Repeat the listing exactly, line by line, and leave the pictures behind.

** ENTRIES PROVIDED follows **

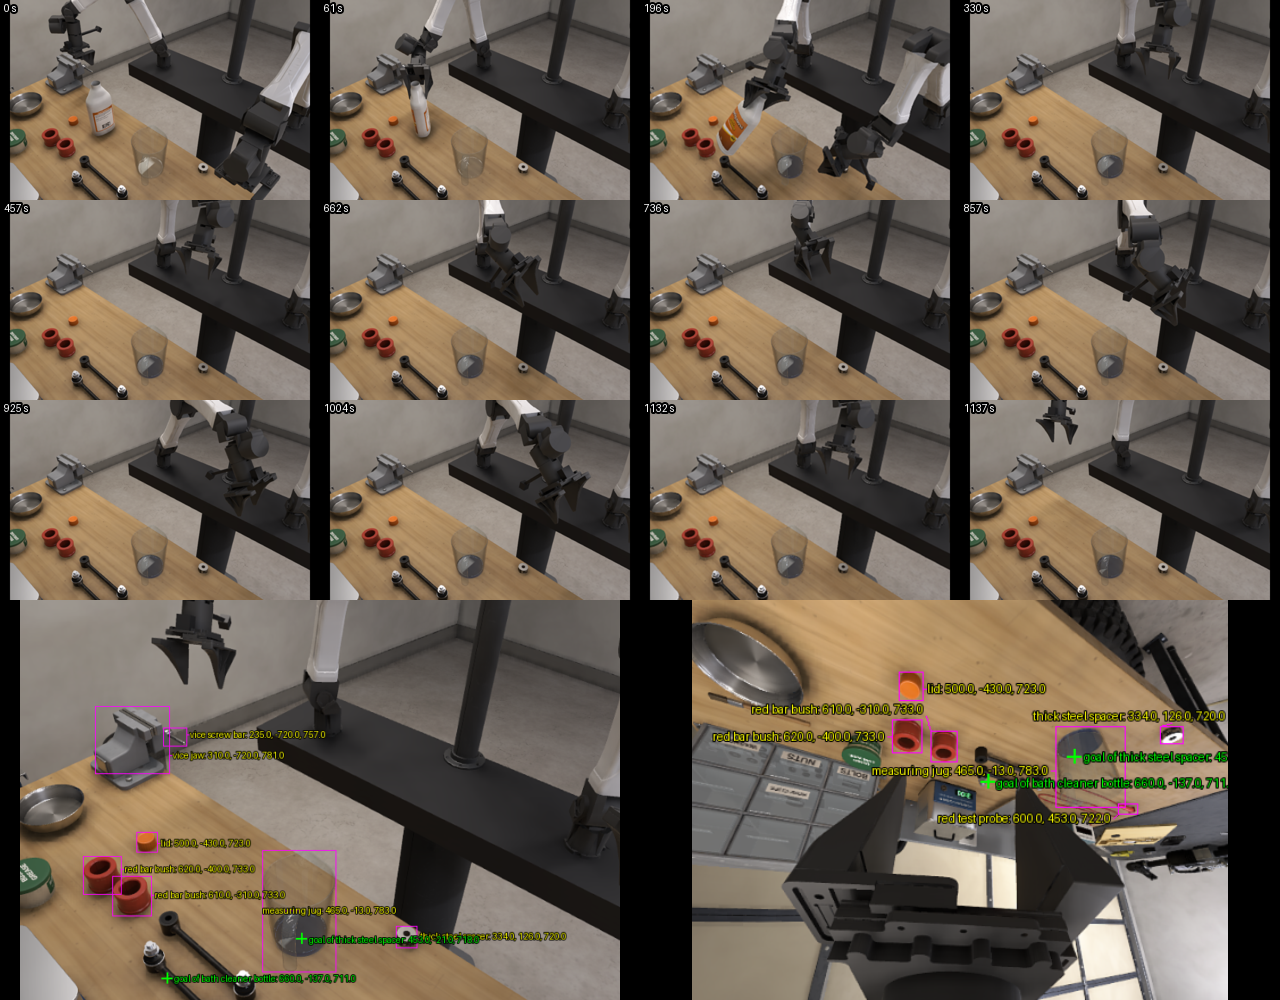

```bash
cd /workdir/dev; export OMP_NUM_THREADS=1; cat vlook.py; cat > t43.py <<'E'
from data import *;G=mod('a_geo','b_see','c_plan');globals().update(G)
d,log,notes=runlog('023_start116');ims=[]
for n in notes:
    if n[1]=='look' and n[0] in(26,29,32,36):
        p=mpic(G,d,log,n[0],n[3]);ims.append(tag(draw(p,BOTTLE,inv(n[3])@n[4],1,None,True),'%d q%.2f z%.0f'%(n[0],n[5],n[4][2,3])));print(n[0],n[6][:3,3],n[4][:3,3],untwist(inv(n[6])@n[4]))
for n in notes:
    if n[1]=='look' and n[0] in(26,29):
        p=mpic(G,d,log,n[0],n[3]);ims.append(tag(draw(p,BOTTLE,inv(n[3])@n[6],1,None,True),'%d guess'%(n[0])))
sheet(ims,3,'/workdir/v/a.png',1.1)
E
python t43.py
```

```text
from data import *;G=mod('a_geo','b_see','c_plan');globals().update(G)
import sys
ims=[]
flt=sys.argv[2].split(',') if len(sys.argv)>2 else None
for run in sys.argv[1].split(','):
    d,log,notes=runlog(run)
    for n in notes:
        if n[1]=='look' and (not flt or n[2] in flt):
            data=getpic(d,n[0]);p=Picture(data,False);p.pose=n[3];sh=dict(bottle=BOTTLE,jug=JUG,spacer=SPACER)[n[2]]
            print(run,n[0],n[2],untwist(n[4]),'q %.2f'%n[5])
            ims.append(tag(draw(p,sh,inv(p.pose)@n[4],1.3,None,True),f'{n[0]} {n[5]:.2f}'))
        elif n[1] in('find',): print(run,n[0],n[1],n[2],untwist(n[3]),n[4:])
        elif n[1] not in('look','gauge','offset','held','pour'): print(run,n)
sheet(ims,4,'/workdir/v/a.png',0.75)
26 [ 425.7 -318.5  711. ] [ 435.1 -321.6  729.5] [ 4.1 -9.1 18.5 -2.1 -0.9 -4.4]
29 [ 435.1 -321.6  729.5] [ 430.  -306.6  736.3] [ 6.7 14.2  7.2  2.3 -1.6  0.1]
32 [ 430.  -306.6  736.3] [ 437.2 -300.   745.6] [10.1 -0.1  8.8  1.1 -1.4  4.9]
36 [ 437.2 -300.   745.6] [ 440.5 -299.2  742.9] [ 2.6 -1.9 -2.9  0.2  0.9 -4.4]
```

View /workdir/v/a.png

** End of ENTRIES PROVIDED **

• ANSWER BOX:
```bash
cd /workdir/dev; export OMP_NUM_THREADS=1; cat vlook.py; cat > t43.py <<'E'
from data import *;G=mod('a_geo','b_see','c_plan');globals().update(G)
d,log,notes=runlog('023_start116');ims=[]
for n in notes:
    if n[1]=='look' and n[0] in(26,29,32,36):
        p=mpic(G,d,log,n[0],n[3]);ims.append(tag(draw(p,BOTTLE,inv(n[3])@n[4],1,None,True),'%d q%.2f z%.0f'%(n[0],n[5],n[4][2,3])));print(n[0],n[6][:3,3],n[4][:3,3],untwist(inv(n[6])@n[4]))
for n in notes:
    if n[1]=='look' and n[0] in(26,29):
        p=mpic(G,d,log,n[0],n[3]);ims.append(tag(draw(p,BOTTLE,inv(n[3])@n[6],1,None,True),'%d guess'%(n[0])))
sheet(ims,3,'/workdir/v/a.png',1.1)
E
python t43.py
```

```text
from data import *;G=mod('a_geo','b_see','c_plan');globals().update(G)
import sys
ims=[]
flt=sys.argv[2].split(',') if len(sys.argv)>2 else None
for run in sys.argv[1].split(','):
    d,log,notes=runlog(run)
    for n in notes:
        if n[1]=='look' and (not flt or n[2] in flt):
            data=getpic(d,n[0]);p=Picture(data,False);p.pose=n[3];sh=dict(bottle=BOTTLE,jug=JUG,spacer=SPACER)[n[2]]
            print(run,n[0],n[2],untwist(n[4]),'q %.2f'%n[5])
            ims.append(tag(draw(p,sh,inv(p.pose)@n[4],1.3,None,True),f'{n[0]} {n[5]:.2f}'))
        elif n[1] in('find',): print(run,n[0],n[1],n[2],untwist(n[3]),n[4:])
        elif n[1] not in('look','gauge','offset','held','pour'): print(run,n)
sheet(ims,4,'/workdir/v/a.png',0.75)
26 [ 425.7 -318.5  711. ] [ 435.1 -321.6  729.5] [ 4.1 -9.1 18.5 -2.1 -0.9 -4.4]
29 [ 435.1 -321.6  729.5] [ 430.  -306.6  736.3] [ 6.7 14.2  7.2  2.3 -1.6  0.1]
32 [ 430.  -306.6  736.3] [ 437.2 -300.   745.6] [10.1 -0.1  8.8  1.1 -1.4  4.9]
36 [ 437.2 -300.   745.6] [ 440.5 -299.2  742.9] [ 2.6 -1.9 -2.9  0.2  0.9 -4.4]
```

View /workdir/v/a.png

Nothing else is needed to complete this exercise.